Anyhow, them aliens come up here last night and cause such a ruckus the whole trailer darn near blew over. The chickens shore wa'n't happy 'bout that. They just a-hollered all night, they did.

Well, I best be goin' now. Remember to check your email. I sent you your horoscope! (It says me an' you are to be together forever!)
 
You are one lucky gal! Harry is real purdy! Maybe one day the three of us can get down and dirty together. My Jimmy wouldn't mind. He doesn't like it when I bug him for sex, cuz then he might miss a wrasslin' match on the TV.

Don't let Harry wear that aluminum wrap no more! My cousin's step-daddy did that and he got hit by lightning! Tell him to sprinkle some cat piss in front of the doorway and windows to keep the devil out of your house instead.

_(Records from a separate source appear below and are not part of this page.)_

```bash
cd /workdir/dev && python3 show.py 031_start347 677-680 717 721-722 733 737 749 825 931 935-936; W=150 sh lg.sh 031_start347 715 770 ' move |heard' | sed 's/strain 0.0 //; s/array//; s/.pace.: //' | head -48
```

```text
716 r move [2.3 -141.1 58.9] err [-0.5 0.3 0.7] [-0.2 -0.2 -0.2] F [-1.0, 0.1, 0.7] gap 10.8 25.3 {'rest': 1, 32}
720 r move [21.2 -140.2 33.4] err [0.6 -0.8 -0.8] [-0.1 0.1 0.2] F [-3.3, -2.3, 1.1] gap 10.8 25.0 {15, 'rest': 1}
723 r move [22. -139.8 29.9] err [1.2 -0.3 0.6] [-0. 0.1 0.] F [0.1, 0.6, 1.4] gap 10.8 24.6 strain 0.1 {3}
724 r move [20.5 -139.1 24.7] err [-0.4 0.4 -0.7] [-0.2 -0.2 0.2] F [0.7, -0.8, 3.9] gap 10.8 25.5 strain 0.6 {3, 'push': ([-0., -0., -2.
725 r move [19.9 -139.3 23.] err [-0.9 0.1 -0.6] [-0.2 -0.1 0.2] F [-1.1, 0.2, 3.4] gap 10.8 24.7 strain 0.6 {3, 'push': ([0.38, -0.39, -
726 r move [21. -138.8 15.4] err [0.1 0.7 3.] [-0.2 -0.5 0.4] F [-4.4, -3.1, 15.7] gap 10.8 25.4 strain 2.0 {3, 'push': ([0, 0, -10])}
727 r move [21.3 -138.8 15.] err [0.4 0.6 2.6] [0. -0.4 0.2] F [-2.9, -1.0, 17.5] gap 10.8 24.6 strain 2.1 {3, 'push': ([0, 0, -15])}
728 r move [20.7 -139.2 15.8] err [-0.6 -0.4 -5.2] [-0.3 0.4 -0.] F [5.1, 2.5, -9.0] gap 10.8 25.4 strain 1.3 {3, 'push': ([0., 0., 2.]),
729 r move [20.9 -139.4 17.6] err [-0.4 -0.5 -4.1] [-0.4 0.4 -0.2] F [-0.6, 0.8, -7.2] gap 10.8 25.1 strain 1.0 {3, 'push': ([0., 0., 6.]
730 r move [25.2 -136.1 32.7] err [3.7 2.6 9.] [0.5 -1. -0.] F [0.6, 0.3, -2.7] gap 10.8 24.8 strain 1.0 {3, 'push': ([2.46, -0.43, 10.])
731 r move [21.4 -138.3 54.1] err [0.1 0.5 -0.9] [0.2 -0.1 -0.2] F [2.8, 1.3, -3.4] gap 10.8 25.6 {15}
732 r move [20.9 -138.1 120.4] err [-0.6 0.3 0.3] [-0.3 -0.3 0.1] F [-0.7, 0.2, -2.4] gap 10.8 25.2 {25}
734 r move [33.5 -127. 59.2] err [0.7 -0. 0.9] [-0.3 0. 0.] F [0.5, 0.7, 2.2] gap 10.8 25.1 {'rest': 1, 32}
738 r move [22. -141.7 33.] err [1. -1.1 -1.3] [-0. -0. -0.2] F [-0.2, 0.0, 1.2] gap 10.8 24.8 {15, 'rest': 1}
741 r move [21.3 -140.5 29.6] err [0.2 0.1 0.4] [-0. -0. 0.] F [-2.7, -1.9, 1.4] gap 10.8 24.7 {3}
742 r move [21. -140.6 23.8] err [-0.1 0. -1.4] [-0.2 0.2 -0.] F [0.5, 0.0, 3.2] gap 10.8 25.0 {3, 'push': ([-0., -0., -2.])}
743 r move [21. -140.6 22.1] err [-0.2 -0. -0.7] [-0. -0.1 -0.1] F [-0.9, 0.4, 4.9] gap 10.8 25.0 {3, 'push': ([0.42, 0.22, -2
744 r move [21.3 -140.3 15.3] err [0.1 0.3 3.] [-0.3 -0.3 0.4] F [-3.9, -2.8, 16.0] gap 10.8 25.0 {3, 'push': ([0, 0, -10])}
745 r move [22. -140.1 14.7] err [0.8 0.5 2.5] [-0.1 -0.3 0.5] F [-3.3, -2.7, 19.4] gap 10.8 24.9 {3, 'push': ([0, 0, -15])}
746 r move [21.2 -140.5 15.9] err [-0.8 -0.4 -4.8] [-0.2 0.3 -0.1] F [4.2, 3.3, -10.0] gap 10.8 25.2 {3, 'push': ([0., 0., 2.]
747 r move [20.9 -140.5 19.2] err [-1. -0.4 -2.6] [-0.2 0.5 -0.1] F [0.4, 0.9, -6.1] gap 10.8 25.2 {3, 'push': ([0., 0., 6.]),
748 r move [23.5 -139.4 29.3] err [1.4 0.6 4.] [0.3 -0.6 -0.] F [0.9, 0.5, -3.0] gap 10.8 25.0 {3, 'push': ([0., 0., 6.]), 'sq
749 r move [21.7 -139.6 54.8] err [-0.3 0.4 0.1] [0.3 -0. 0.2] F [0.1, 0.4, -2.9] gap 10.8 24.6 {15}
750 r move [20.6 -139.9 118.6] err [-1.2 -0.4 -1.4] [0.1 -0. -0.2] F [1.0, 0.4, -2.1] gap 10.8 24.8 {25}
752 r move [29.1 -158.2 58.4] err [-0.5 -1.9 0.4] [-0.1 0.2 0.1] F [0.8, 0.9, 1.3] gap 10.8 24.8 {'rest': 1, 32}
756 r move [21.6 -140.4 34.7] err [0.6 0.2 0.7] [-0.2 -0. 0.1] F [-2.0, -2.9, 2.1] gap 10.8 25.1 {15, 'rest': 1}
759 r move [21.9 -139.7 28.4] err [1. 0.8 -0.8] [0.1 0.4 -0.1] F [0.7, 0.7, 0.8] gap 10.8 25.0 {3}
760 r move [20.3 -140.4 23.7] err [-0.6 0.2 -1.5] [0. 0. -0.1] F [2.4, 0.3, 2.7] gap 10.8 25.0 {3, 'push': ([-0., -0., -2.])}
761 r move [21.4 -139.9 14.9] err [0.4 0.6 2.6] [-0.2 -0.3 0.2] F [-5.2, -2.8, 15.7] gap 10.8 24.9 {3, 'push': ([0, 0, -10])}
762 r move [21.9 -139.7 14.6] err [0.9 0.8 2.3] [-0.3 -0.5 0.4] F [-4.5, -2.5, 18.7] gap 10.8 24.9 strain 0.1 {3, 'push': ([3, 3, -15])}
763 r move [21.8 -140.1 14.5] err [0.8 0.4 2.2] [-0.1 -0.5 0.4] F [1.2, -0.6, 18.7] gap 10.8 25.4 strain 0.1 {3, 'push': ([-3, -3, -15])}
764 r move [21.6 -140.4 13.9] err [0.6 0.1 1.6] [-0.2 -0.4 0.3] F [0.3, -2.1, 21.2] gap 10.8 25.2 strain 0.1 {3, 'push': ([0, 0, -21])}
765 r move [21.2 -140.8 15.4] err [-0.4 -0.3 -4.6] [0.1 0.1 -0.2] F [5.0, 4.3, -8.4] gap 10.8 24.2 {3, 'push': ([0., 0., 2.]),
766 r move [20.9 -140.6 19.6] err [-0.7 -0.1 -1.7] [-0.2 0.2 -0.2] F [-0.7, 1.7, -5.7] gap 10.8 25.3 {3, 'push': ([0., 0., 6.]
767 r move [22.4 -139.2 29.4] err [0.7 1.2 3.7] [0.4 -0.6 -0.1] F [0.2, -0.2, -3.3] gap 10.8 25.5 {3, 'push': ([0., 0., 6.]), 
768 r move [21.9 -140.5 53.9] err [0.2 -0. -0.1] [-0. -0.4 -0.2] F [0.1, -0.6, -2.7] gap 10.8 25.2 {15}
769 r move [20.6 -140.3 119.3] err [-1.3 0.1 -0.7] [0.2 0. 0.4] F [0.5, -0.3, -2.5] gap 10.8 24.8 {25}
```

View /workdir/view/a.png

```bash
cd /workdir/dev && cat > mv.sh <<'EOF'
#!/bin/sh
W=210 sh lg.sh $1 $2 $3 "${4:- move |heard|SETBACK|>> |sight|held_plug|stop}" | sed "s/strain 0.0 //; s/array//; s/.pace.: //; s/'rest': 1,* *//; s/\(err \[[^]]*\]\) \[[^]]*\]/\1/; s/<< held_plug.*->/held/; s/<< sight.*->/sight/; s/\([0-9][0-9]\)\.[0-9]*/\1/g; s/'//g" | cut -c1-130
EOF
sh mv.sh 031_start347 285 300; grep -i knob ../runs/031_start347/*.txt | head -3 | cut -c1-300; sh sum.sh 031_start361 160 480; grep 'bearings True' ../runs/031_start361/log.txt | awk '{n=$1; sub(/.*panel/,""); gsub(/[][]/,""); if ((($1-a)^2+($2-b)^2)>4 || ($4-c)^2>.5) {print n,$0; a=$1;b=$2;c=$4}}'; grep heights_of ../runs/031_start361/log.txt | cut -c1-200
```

That horiscope was bang-on! You and me, like carrots and peas. You have mail, sugah.
 
SeXy ReDHeD said:
How's life going? Still got that huge boil on your ass?


You know, that is a running joke between a friend and I. We were in her living room, and her husband came in, and announced to her (Not knowing I was there) that he had a pimple on his ass, could she check it out. I about died laughing, and now whenever I call, I ask her how her man's assboil is. And heaven help him when HE answers the phone.